Source: Andrew Quackenbush
The Terrills were on the northwest side of Marmaduke, with Roger Barton, Arthur Branscombe, and John Miller across the lake to the south where they were granted lots 5, 12, and 17 respectively in the first Range on the south shore of Cumberland Bay. These men and many descendants are buried in cemeteries there and have stones that are presently in good condition.
In January, 1797, Marmaduke petitioned for an additional 200 acres as his farm was too small for his growing family (21). Three years later he sold his initial 75 acre property at Lot 10 in Spray's grant for £150. He continued on his farm near the village that had grown up where he had established himself a dozen years earlier at the mouth of the Salmon River. The journal of Rev. Joseph Hoag, a Quaker preacher, refers to Marmaduke’s property in January, 1802: "...feeling my mind drawn towards a village at the head of Grand Lake, I proposed to Benjamin Birdsall to take us there. He took us to Marmaduke Hutchinson's, where we found Friends who were glad to see us. We had a meeting at his house the next day; and they being much beloved by their neighbors, and living near the village, the meeting was large…” (22).
Marmaduke’s son-in-law, Jacob Reynolds, granted power of attorney to Marmaduke on 20 Aug 1801 (23), apparently in preparation for a move to Prince Edward County, Ontario. On 22 Mar 1805, Marmaduke sold Jacob’s Lot 15 Range 1 along Grand Lake and signed the instrument before the Justice of the Inferior court of Common Pleas on 27 Jan 1807 (24).
Soon after this date, some of the Hutchinsons moved to Prince Edward County in what is now Ontario, settling in Hillier, but later land records indicate others stayed behind, residing on land in the Grand Lake area for decades. Hillier was where Marmaduke’s older brother Isaac Storr Hutchinson would settle in later years, possibly drawn there not because of his brother Marmaduke, with whom his contact seems limited, but to be with his wife’s family, whom he met in Nova Scotia.
The Marmaduke Hutchinson family became active in Quaker meetings, with Samuel, believed to be Marmaduke’s son, first appearing in the Adolphustown minutes in the summer of 1808 (26). These records show that Marmaduke was received into membership in the fall of 1809 along with Grand Lake neighbour Anthony Terrill and their wives, Martha and Charity, about the same time.

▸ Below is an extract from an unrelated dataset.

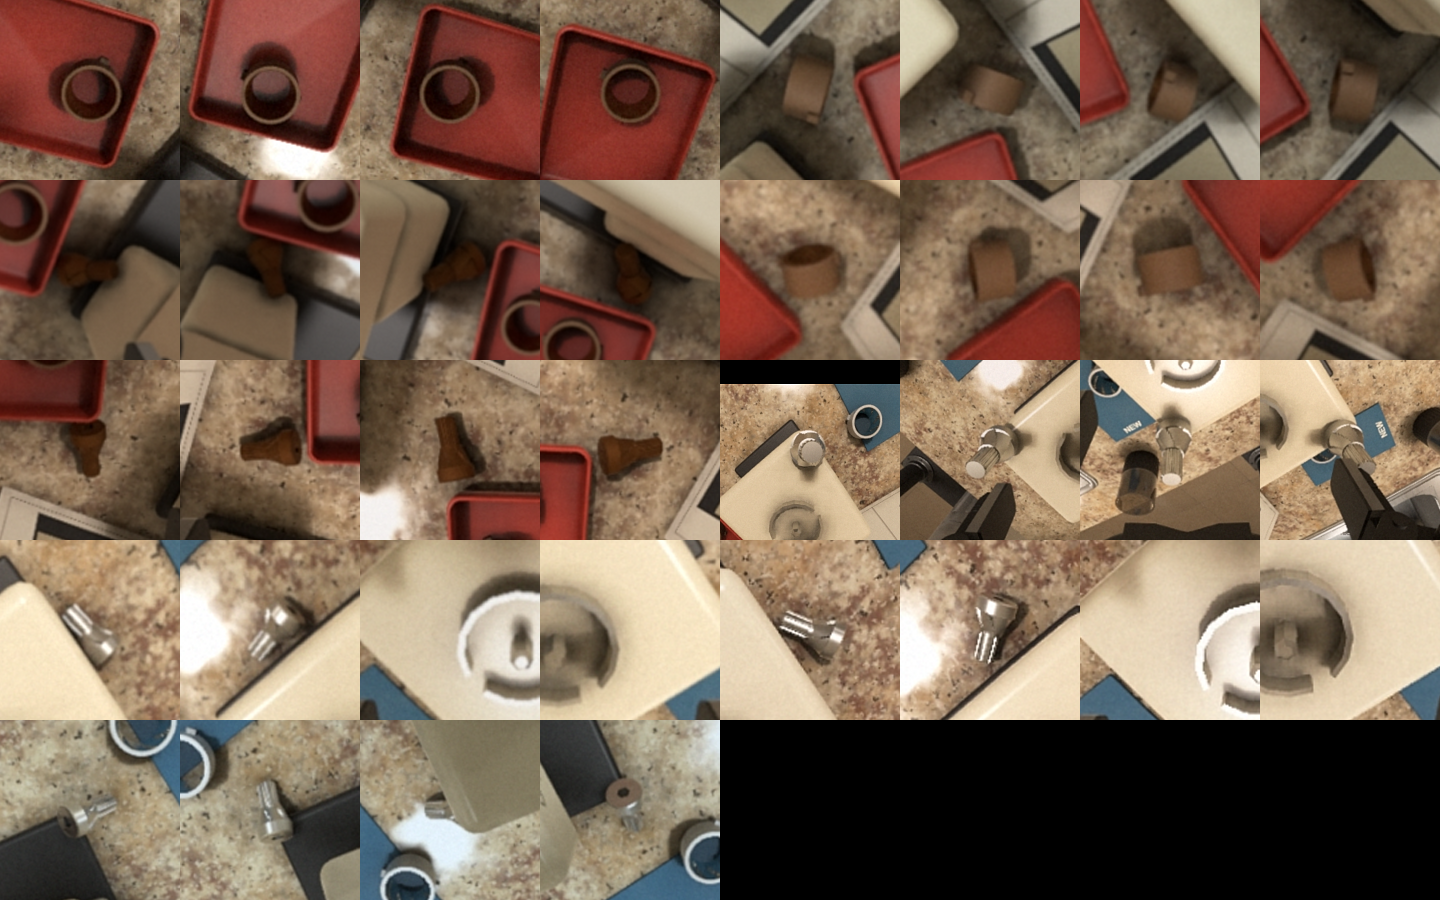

The name of Marmaduke Hutchinson continues to appear in documents for some time, but some references are certainly for Marmaduke Jr. Isaac Storr Hutchinson was still alive in 1820, so his younger brother Marmaduke surely could have been also. They are probably those men of the same names who had letters waiting for them at the Kingston Post Office on the same day in 1820 (27).
Isaac Storr Hutchinson
Isaac Storr Hutchinson, born 1 Jun 1746 (1), was the eldest full brother of Marmaduke. He was farming in New Britain Township, Bucks County, PA, on or prior to 30 Oct 1778 (3), and like his brother fled from Pennsylvania, escaping punishment for treason. Isaac’s route to Nova Scotia is still unknown, but it may have been similar to that of John Meredith, a loyalist whom Isaac testified in support of his claim for losses. Meredith left New Britain in June 1777, arrived in New York in July 1778, and served in the militia in the works at Brooklyn (28). While Isaac was familiar with the New Britain property Meredith had inherited from his father, he had only “heard” of Meredith’s service in Brooklyn. Regardless, both Hutchinson and Meredith ended up in Granville, Nova Scotia.
Also living in the Township of Granville was Thomas Hutchinson, the sole Hutchinson having sailed 19 Oct 1782 on the ship HMS Amphitrite from New York (29). As Marmaduke and Isaac Storr had a brother Thomas (1), there is the possibility that this is he, but I have yet neither established nor disproven this connection.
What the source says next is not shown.